J'aime les chevaux

Chers lecteurs, votre attention s’il vous plaît, j’ai un aveu à vous faire afin de soulager ma conscience. J’ai honte. Parce que j’aime les chevaux. Sans sel. Crus, comme ça, hâchés, à même le papier d’emballage du boucher. Je sais que c’est mal, je n’en suis pas fier, mais je n’y peux rien : depuis longtemps le cheval, c’est mon dada.

Dans les milieux autorisés, on dit que je suis hippophage. Hippophage. Ca sonne comme une perversion, presque comme une insulte. Eh ! Va donc, hippophage ! Pourtant mes proches disent de moi : « C’est pas le mauvais cheval ».

J’ai honte, mais je ne puis m’en passer. Le steak de cheval est la plus belle conquête de mon assiette.

« N’as-tu donc aucune sensibilité, Omar ? » essayait de me raisonner l’autre jour un ami médecin, grand chercheur en maladies neurologiques, qui passe ses journées à brancher des électrodes sur des petits cerveaux palpitants de singes et de chatons, après les avoir soigneusement trépanés.

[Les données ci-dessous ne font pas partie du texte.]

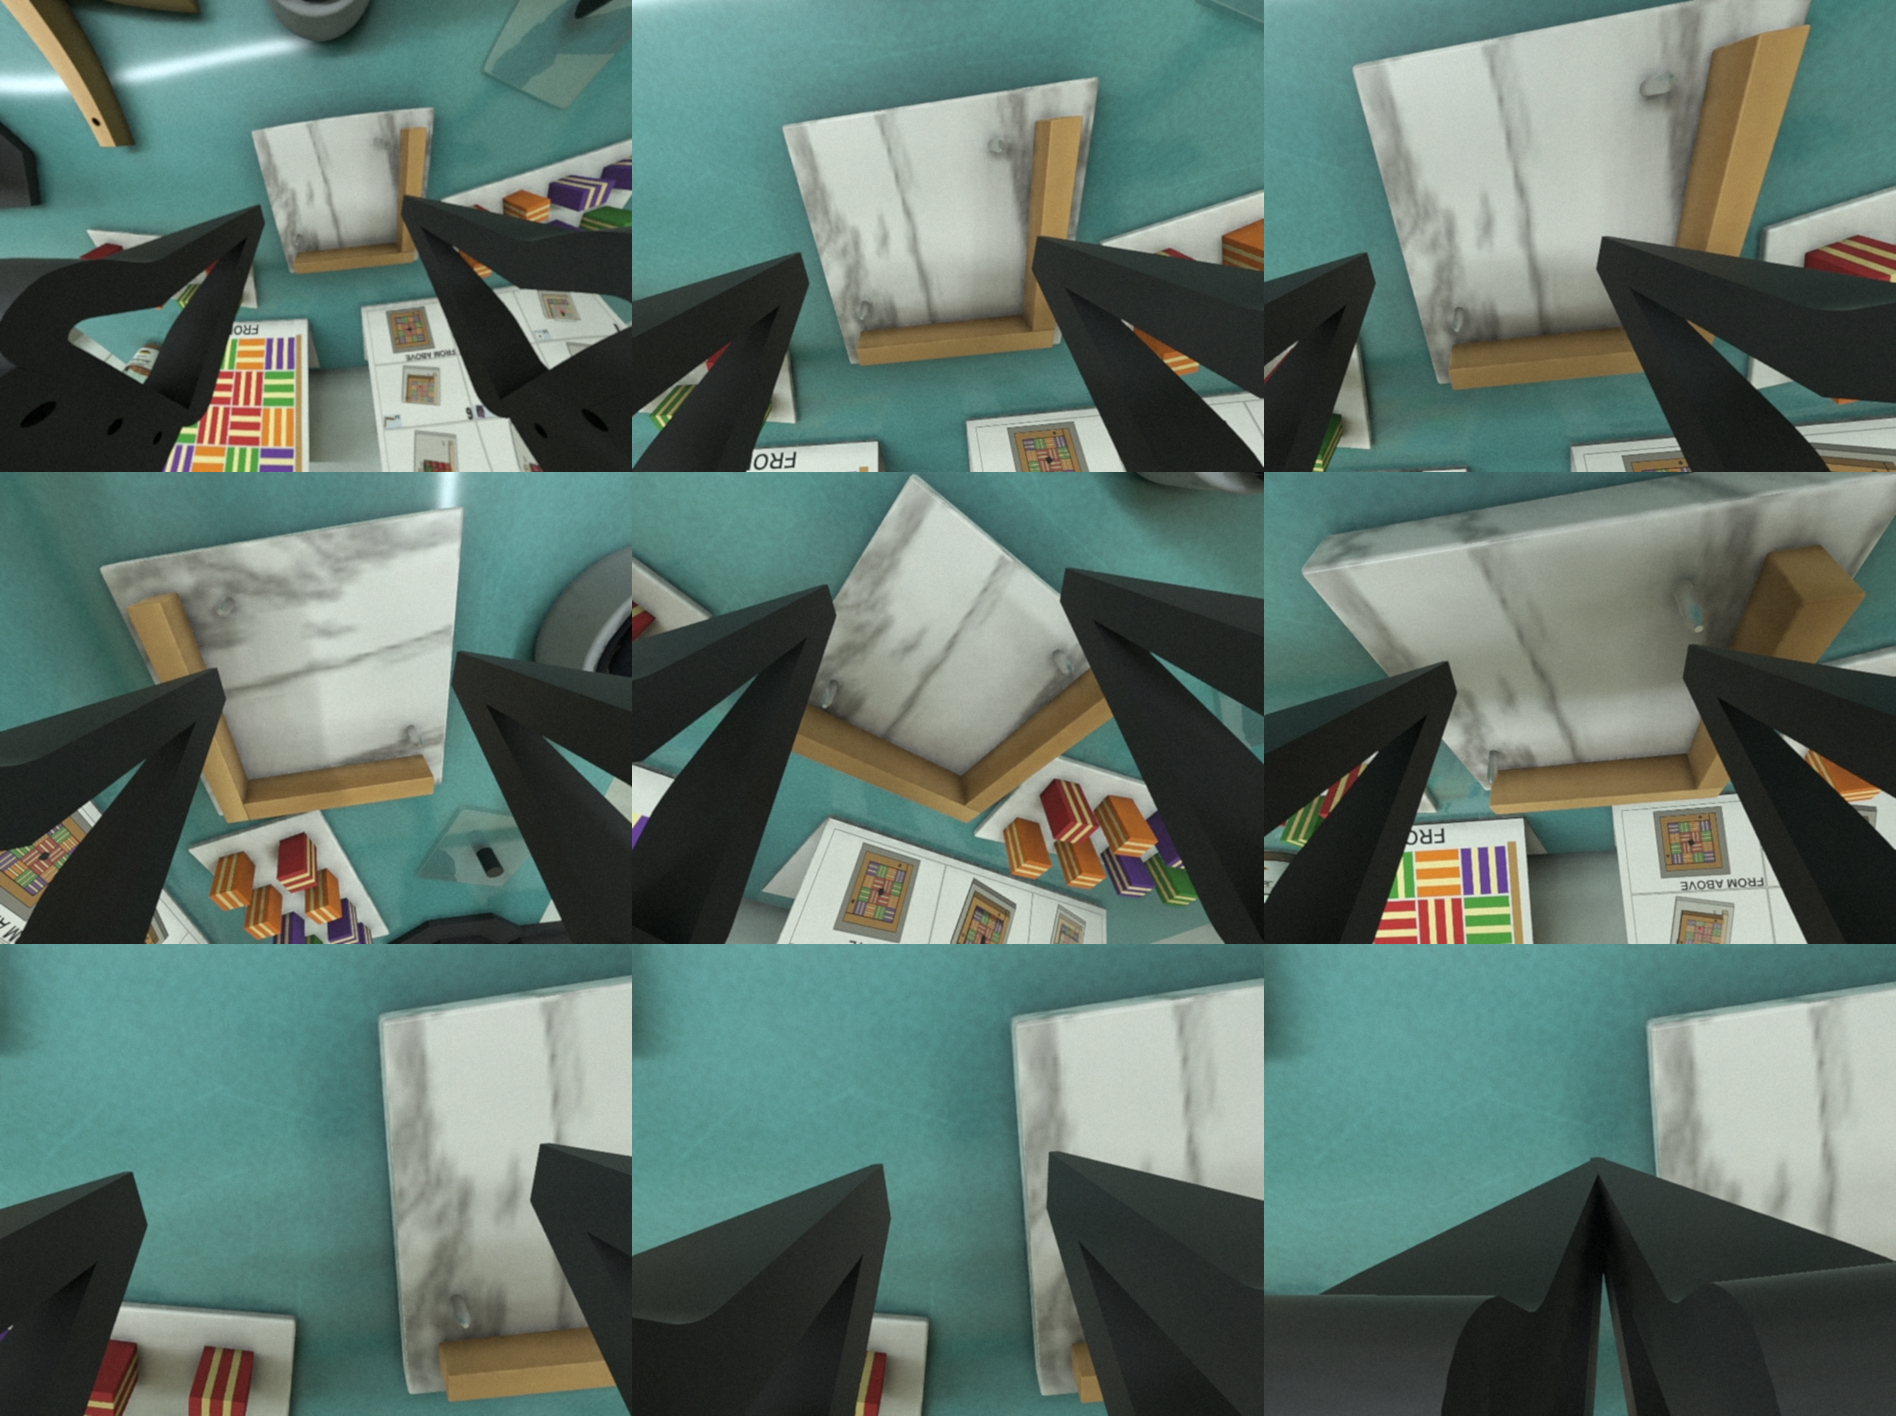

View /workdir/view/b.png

« Tu d’vrais arrêter, franchement, c’est dégueulasse » tentait de me convaincre, hier encore,  mon beau-frère, qui n’est pas du genre à couper les chevaux en quatre. J’aurais bien voulu lui promettre d’essayer, du moins d’y penser, mais je n’en ai pas eu le temps : il était impatient de partir à la chasse, ayant promis à son épouse de la biche au dîner pour leurs cinq ans de mariage.

Une amie mannequin, Heather (prononcer « iseur », pour ceux qui ignorent tout de la langue de Shakespeare - prononcer « checspir »), m’a même suggéré de rejoindre les H.A. (Hippophages Anonymes) pour m’aider à arrêter. Iseur est belle, toujours bien mise, bien maquillée. Faut dire qu’elle ne met pas n’importe quoi comme maquillage : avant que son mascara n’allonge si harmonieusement ses cils, les cosmétologues ont dû en faire pourrir des paupières de lapin ! Enfin, Iseur le vaut bien.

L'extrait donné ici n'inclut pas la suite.